I wonder how Baby’s doing. Is it cold? Or maybe not? I shake. I hope Baby is just fine. Just a few more hours and I’ll get it back.
I should’ve never have left it there.
Baby is a part of me.
It’s already dark when I get back. The red lights that flash at the top of the powerhouse chimney show me the way—I check their position and make my way between the buildings and trees as if I were following the morning star. I’m cold. So cold I feel as if I’ve left my body and my higher self—my soul, or whatever you call that thing that supposedly makes us human—has evaporated, vanishing into the skies. I’ve got to hold on, though, and I cling to my fleshly self—otherwise, I won’t make it to Baby. And I’ve got to make it. People are looking at me strangely, even crossing the street to avoid me. I reel. I’ve got a coat and a thick hat on, and the shawl is over my head.

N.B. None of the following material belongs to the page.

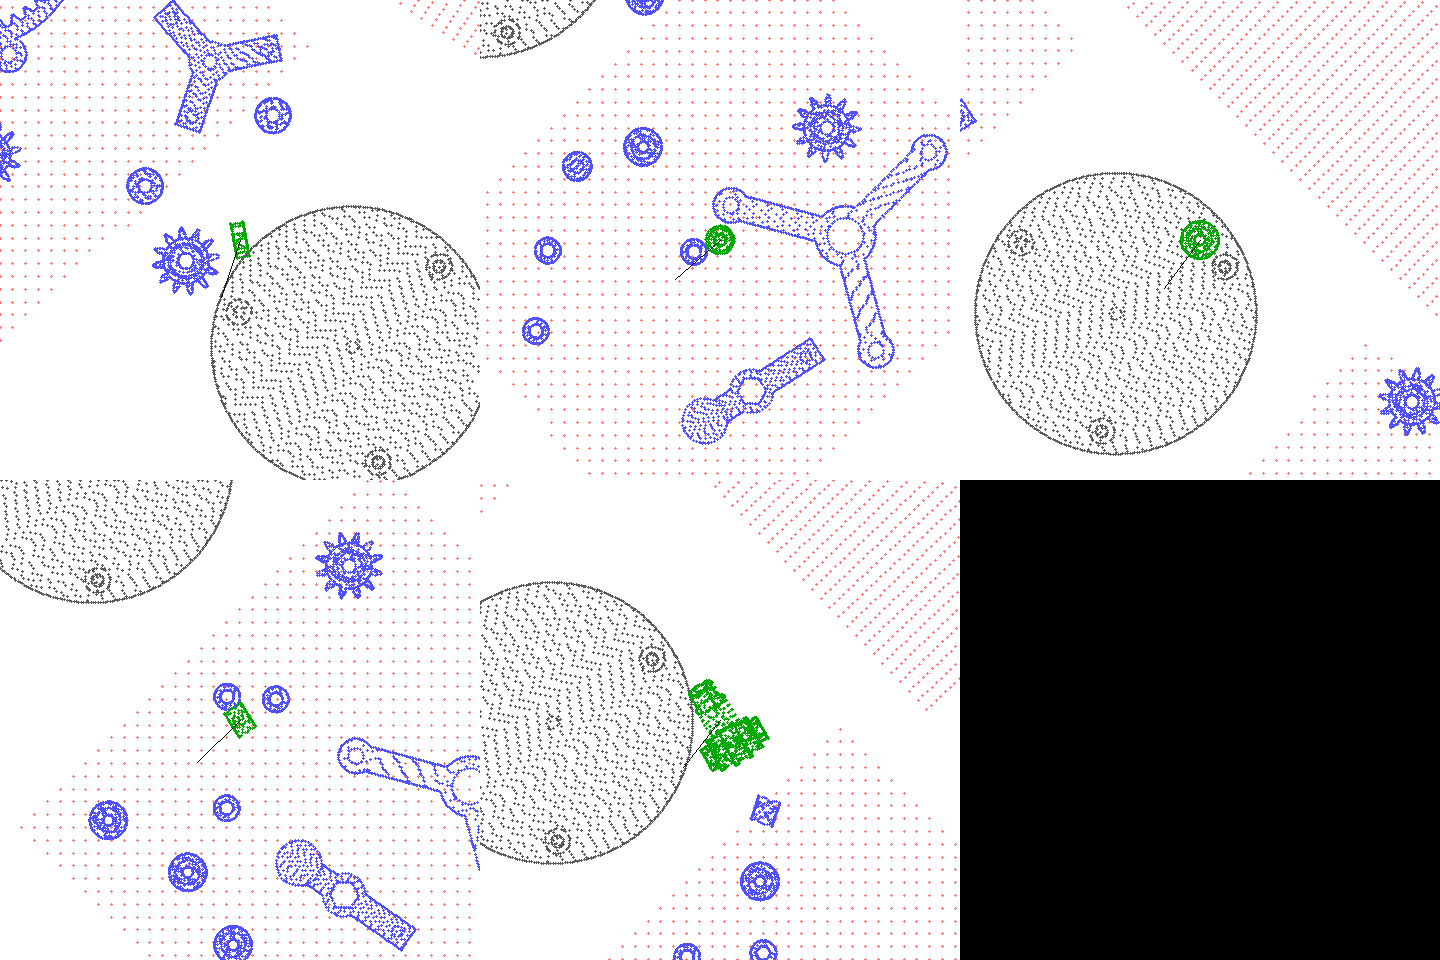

I look suspicious, maybe dangerous. Baby’s not afraid of strange-looking people, though—she just gets curious. But adults get worried.
“Cowards!” Baby says.
I finally arrive and see Baby in the window. The light inside is almost orange, and Baby’s dark hair stands up, electrified, and it’s carrying something in its hands—a toy, I think. I can’t be sure—the red flashes that guided me here are reflecting in the window now, obscuring the object. I smile—it’s fine. Baby’s okay.
I enter, but before I can even call out, Baby peeks into the hall.
“I knew it was you!” it cries out and run towards me, jumps, puts its arms around me, climbs me, its long legs embracing my waist. “I missed you!” it says.
I feel the warmth. It starts inside my heart, as a small hot spot. Later it grows bigger and bigger—bigger than me, or the room that we’re in, or the city. Bigger than the country or the continent. Shining and warm.